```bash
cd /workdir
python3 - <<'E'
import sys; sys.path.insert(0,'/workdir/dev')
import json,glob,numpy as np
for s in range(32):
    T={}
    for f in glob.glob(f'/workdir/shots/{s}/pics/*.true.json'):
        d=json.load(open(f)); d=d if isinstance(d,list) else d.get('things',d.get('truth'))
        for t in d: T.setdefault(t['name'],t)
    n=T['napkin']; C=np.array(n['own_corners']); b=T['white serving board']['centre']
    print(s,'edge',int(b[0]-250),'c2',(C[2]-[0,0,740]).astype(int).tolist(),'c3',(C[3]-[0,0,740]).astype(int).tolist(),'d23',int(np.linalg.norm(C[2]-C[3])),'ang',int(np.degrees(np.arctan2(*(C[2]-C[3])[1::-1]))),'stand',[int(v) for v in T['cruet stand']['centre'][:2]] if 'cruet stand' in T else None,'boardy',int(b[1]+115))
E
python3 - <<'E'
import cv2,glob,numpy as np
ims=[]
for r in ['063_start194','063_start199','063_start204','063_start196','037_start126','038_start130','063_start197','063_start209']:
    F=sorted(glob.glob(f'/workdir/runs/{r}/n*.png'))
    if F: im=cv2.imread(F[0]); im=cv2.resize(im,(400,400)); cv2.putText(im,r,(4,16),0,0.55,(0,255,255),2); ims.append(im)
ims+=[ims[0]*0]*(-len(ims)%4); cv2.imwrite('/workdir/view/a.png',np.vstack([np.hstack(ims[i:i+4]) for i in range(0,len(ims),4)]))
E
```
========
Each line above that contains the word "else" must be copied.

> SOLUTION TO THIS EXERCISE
        d=json.load(open(f)); d=d if isinstance(d,list) else d.get('things',d.get('truth'))
    print(s,'edge',int(b[0]-250),'c2',(C[2]-[0,0,740]).astype(int).tolist(),'c3',(C[3]-[0,0,740]).astype(int).tolist(),'d23',int(np.linalg.norm(C[2]-C[3])),'ang',int(np.degrees(np.arctan2(*(C[2]-C[3])[1::-1]))),'stand',[int(v) for v in T['cruet stand']['centre'][:2]] if 'cruet stand' in T else None,'boardy',int(b[1]+115))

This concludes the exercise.